Last year I talked with someone from those times. He reported that the
big willow patch behind the old Skaggs grocery had been obliterated,
replaced by upscale tourist traps. He has gained a calm acceptance,
seems to be satisfied by nostalgia. I'm not.
Big
outfits taking charge of homelands, happens all the time, trespass on a
grand scale. Is that the way it's going to be? Peter Matthiessen, in
his new book, /the Birds of Heaven/, claims to see a change. "The
corporate world that dictates policies to the Western governments
appears to be coming to its senses."
Question:
Must every human outreach beyond self be tagged "religious"? Answer:
No, religious loses authenticity when stretched that far.

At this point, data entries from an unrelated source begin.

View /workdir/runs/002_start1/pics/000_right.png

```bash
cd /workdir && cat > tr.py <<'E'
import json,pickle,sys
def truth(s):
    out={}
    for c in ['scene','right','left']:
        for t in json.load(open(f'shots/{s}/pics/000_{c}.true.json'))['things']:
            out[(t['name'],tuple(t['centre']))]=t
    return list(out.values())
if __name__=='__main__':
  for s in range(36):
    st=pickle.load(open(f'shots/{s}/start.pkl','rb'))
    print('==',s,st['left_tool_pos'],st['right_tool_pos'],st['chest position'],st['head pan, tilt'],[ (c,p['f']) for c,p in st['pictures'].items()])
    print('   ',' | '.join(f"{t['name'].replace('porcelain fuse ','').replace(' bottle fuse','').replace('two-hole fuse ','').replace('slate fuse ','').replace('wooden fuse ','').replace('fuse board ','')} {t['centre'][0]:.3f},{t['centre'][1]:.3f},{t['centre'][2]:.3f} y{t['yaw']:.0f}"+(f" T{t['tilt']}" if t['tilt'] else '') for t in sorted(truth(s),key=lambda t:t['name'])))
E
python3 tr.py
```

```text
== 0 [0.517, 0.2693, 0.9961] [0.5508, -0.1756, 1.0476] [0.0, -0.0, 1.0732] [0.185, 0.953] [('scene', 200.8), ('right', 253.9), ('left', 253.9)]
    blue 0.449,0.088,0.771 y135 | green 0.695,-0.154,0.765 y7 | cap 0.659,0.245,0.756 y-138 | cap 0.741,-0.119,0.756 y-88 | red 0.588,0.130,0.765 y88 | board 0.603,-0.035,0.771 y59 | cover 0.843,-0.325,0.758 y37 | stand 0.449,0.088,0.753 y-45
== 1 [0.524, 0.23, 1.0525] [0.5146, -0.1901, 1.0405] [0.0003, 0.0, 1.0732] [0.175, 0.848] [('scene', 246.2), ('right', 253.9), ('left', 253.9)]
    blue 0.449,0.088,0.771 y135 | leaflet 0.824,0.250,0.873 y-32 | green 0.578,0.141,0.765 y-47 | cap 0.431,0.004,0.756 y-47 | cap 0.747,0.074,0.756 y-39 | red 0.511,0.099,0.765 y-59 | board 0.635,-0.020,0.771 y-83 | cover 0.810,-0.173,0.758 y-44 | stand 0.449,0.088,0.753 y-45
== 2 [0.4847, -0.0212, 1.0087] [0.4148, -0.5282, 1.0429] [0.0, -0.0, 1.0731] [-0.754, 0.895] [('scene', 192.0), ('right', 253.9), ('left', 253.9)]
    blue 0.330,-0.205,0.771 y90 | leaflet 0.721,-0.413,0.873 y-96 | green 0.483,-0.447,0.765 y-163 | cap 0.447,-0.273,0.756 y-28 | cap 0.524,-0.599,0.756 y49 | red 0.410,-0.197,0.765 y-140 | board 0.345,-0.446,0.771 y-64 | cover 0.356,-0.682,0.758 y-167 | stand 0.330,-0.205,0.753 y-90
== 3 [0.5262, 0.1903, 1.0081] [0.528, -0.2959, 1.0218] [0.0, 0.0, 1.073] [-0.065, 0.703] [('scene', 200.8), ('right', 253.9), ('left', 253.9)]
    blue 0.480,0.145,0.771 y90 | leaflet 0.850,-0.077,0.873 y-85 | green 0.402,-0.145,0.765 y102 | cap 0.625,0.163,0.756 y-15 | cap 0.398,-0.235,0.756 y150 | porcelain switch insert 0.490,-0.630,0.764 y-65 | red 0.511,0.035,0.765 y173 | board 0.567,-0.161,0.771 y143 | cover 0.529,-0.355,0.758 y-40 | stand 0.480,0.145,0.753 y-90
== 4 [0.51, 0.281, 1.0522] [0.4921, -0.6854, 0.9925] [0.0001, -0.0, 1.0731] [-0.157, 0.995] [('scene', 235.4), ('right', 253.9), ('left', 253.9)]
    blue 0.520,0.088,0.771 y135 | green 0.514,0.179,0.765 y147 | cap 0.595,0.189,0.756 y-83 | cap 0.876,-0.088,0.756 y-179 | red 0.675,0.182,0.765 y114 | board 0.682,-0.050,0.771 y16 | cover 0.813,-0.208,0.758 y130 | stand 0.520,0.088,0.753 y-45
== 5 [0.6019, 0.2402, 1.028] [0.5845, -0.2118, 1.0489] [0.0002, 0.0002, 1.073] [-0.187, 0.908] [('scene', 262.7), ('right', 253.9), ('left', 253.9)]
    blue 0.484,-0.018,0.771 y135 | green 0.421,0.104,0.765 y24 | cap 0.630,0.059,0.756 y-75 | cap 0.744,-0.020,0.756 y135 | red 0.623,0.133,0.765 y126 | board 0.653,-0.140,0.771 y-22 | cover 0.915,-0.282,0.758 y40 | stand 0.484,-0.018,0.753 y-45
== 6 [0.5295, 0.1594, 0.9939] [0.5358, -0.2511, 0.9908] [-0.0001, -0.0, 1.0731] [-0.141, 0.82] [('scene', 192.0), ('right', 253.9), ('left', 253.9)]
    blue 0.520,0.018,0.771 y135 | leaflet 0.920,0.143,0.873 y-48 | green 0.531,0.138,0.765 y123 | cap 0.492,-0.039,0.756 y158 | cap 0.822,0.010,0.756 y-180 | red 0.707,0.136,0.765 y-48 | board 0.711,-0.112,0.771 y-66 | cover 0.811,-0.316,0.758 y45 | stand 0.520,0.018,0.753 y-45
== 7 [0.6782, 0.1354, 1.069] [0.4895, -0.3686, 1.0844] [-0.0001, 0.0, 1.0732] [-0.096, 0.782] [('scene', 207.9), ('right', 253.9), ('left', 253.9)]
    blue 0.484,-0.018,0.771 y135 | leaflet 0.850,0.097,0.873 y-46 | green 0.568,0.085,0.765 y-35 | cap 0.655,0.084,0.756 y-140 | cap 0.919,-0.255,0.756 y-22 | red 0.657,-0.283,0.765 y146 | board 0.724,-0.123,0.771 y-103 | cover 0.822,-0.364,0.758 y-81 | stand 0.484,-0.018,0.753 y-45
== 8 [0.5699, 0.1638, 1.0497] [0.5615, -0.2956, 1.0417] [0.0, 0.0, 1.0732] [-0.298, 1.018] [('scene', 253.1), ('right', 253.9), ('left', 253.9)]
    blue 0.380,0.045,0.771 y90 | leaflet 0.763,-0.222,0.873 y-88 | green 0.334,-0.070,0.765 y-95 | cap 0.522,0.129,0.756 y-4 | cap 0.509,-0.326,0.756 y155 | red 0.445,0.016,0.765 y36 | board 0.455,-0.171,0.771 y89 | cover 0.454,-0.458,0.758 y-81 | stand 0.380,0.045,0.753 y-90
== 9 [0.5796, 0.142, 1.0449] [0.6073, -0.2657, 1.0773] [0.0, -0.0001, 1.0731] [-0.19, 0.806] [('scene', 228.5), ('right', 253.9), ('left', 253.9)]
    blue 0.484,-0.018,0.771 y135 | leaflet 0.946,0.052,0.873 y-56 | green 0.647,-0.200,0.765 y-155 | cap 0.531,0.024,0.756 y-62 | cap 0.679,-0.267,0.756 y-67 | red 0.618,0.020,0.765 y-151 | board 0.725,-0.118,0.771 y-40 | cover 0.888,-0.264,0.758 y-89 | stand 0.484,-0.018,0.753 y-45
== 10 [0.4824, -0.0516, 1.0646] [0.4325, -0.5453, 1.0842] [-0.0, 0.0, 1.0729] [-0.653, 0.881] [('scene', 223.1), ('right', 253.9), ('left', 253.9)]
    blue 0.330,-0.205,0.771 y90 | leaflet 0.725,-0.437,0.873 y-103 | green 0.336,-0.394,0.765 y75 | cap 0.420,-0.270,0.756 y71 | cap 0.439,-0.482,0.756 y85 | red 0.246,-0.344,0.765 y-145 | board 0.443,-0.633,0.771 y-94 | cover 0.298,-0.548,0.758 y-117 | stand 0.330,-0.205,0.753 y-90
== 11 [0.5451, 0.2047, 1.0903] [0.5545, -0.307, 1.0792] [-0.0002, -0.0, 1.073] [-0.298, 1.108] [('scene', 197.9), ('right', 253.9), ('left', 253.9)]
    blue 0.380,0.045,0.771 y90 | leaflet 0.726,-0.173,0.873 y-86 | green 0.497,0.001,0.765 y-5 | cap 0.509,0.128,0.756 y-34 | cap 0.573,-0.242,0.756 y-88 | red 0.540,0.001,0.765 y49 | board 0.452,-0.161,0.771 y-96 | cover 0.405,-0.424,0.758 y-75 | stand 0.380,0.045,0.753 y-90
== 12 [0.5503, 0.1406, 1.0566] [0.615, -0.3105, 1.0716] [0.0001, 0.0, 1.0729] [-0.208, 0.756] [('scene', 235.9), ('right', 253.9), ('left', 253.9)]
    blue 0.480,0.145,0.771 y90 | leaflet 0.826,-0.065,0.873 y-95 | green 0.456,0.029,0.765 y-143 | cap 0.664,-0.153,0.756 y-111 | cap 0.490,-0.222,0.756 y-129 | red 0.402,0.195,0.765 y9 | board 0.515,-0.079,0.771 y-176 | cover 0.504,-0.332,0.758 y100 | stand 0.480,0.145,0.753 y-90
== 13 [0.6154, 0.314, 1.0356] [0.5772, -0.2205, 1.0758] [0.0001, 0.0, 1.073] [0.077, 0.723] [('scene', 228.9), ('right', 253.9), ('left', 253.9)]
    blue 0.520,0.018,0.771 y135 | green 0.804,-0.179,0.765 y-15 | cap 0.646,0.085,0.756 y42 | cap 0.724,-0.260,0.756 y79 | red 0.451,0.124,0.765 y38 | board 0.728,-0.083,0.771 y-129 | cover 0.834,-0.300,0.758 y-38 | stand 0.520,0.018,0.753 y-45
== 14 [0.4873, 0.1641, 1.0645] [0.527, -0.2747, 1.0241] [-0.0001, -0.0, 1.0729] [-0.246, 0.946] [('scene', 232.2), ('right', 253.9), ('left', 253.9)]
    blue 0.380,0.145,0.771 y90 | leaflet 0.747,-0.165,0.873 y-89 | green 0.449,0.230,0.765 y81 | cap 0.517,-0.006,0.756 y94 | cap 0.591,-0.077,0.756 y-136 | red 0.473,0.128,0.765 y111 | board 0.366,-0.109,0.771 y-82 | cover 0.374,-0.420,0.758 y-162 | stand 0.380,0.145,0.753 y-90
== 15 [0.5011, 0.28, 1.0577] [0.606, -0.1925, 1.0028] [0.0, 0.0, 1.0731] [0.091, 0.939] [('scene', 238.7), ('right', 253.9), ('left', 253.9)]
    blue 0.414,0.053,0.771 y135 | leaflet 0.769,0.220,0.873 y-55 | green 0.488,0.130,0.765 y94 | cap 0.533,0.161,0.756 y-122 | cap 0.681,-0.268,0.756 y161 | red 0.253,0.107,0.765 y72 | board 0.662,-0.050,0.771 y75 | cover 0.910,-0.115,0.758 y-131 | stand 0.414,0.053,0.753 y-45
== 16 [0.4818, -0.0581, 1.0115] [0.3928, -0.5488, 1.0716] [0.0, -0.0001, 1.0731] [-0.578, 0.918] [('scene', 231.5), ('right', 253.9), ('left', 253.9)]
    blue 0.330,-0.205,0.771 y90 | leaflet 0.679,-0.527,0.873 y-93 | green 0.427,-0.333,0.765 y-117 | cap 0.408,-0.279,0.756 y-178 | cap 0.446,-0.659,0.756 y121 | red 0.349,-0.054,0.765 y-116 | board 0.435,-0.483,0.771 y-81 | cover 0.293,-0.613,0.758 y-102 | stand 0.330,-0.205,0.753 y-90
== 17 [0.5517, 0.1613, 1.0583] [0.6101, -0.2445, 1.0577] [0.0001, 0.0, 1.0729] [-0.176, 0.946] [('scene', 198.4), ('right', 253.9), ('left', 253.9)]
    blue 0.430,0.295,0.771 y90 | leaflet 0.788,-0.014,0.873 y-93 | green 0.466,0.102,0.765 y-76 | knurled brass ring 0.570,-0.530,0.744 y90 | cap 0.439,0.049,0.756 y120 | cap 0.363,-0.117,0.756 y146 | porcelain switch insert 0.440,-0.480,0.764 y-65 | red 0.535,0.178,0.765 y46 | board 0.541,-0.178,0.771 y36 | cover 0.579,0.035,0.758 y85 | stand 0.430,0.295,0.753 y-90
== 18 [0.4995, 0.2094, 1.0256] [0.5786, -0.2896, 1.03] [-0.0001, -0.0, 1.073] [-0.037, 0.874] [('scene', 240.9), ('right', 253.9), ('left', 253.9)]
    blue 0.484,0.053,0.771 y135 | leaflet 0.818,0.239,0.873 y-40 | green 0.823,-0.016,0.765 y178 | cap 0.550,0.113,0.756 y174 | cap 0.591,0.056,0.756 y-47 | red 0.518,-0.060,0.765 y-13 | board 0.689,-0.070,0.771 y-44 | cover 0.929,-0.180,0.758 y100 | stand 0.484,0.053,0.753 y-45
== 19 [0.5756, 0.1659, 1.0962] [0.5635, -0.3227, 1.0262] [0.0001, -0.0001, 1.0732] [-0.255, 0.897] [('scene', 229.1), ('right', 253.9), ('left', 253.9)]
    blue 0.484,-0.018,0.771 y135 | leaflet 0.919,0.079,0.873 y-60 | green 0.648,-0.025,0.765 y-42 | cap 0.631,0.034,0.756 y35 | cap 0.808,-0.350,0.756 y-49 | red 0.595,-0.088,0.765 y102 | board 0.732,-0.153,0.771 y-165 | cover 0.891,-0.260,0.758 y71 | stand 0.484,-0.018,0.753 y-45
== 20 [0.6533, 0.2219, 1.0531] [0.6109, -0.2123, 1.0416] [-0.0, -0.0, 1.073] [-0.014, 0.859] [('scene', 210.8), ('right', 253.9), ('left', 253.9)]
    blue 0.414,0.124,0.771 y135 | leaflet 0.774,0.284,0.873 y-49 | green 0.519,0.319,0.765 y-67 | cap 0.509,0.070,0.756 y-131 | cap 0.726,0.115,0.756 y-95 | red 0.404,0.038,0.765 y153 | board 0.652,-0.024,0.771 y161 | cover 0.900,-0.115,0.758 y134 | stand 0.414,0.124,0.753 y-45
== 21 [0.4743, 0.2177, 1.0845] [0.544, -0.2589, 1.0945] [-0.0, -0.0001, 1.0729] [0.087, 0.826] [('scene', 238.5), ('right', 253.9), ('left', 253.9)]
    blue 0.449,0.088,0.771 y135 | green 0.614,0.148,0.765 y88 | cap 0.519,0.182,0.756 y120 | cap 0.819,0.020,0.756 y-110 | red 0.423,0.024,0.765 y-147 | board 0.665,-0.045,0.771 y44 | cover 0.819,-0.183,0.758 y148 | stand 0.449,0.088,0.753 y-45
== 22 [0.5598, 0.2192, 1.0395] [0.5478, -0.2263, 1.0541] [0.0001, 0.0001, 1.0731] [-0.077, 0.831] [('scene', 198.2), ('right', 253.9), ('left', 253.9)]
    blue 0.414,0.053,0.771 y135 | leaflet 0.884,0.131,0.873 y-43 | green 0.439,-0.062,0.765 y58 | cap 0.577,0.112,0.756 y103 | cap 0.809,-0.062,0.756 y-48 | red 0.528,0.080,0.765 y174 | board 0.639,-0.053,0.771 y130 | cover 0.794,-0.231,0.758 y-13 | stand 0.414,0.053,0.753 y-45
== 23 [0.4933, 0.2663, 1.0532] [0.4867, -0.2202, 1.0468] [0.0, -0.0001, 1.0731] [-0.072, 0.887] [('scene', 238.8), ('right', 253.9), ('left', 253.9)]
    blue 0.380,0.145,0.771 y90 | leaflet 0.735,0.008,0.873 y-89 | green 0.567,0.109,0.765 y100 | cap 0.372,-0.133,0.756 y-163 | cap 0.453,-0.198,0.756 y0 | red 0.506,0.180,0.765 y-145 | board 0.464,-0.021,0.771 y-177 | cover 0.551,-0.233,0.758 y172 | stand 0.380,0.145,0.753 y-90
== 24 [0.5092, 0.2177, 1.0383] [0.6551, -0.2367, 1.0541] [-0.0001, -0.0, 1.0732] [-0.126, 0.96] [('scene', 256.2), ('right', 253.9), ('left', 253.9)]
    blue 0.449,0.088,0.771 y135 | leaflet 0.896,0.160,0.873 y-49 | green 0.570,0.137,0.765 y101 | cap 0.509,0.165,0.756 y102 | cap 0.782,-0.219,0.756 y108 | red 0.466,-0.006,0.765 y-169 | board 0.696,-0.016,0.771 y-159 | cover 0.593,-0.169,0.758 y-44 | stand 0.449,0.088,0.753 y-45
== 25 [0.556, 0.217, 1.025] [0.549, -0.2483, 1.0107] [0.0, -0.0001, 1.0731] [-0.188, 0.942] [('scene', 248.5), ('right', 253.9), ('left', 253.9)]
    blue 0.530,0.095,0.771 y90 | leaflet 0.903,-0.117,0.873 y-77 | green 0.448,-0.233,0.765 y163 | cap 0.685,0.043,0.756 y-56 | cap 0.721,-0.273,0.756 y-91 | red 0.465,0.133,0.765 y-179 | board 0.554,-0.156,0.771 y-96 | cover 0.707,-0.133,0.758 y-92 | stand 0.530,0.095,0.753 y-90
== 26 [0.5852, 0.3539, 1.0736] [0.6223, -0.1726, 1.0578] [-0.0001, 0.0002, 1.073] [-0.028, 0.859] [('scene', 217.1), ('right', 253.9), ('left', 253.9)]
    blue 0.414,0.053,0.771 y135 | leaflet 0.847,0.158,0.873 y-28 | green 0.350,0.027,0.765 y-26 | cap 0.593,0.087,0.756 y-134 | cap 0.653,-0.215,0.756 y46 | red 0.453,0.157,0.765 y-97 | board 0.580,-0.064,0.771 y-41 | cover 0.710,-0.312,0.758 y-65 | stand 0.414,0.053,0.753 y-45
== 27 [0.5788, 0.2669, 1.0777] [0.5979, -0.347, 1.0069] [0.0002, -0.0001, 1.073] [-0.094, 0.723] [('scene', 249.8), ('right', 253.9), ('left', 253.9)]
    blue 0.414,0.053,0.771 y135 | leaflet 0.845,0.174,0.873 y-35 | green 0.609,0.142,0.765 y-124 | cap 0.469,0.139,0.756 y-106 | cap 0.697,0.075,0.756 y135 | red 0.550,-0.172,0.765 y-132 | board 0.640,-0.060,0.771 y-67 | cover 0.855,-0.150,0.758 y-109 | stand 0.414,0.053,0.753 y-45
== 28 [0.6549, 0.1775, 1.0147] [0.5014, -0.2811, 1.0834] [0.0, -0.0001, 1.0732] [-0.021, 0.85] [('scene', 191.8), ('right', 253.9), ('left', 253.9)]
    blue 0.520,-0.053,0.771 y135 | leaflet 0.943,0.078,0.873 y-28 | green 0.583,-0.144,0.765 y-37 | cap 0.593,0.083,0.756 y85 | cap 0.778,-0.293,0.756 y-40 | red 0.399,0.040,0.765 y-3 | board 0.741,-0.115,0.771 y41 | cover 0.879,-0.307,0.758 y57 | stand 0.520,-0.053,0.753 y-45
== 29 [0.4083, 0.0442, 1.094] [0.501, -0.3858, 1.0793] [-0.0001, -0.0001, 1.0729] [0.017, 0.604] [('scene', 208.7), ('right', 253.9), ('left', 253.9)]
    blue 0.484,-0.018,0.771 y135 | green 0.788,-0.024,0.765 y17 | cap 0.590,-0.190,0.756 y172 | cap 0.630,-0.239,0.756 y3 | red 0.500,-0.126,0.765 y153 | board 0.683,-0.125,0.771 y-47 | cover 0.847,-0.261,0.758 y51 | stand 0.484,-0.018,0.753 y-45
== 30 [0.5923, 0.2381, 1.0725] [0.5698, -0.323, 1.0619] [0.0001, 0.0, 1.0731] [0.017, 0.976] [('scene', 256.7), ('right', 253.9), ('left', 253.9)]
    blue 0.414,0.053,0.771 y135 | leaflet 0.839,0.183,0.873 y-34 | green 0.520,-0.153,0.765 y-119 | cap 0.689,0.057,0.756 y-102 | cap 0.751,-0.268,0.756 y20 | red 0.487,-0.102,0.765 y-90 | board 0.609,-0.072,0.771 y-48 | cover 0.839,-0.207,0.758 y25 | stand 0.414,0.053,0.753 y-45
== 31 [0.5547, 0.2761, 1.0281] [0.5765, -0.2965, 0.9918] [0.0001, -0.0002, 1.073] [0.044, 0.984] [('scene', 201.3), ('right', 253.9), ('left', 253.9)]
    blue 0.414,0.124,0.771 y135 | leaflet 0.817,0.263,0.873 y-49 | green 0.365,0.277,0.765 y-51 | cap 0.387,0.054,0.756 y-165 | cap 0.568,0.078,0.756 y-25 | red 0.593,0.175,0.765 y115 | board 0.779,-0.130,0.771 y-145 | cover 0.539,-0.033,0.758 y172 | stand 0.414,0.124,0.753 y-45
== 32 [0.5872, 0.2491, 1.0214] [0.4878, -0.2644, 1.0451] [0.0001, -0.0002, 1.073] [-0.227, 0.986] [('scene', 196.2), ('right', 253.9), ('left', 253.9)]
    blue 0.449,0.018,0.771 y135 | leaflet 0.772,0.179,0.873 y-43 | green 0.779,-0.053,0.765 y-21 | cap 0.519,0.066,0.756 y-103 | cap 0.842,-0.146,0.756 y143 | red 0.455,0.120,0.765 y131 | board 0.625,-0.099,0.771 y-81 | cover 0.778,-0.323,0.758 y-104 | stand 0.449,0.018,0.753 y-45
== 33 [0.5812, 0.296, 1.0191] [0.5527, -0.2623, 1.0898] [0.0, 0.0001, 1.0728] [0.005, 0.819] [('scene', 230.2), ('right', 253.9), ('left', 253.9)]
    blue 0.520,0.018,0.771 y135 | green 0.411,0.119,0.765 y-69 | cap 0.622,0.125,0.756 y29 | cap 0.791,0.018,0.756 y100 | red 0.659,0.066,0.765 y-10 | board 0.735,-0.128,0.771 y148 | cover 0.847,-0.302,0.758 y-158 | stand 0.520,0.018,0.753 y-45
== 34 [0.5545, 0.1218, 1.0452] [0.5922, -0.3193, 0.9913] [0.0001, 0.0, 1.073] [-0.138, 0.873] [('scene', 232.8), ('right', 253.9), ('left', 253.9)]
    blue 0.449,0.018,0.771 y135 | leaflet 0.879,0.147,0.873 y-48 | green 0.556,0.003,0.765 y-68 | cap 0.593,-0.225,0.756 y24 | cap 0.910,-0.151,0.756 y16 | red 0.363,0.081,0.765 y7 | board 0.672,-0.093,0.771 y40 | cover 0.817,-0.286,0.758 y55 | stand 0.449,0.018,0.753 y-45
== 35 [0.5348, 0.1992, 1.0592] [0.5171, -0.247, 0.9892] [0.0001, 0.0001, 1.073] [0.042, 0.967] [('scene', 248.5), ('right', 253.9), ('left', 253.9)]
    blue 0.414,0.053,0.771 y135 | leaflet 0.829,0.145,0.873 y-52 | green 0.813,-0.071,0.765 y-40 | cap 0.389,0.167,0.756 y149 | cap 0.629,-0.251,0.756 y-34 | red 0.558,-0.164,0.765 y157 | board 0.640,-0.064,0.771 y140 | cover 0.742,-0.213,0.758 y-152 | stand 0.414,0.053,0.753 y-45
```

Deference? Trouble there too, the word gives off a whiff of patriarchal condescension toward nature, an outsider's gesture.
Berry
writes as an "uneasy believer in the right of private property,"
holding that therein lies hope for "intimacy in the use of the land."
Is he implying that ownership is the only way toward intimacy with
habitats? I hope not. Intimacy dwells in many places. Consider a farm
worker tending grapes, apples, stawber-ries on someone else's land; or
a herder from Peru in the mountains of Nevada with someone else's
sheep; or a communications tech, diagnosing, repairing and modifying
corporate-owned poles, cables, wires, terminals. These jobs are steady
presences, intense dwellings on stubborn earth under changeable sky.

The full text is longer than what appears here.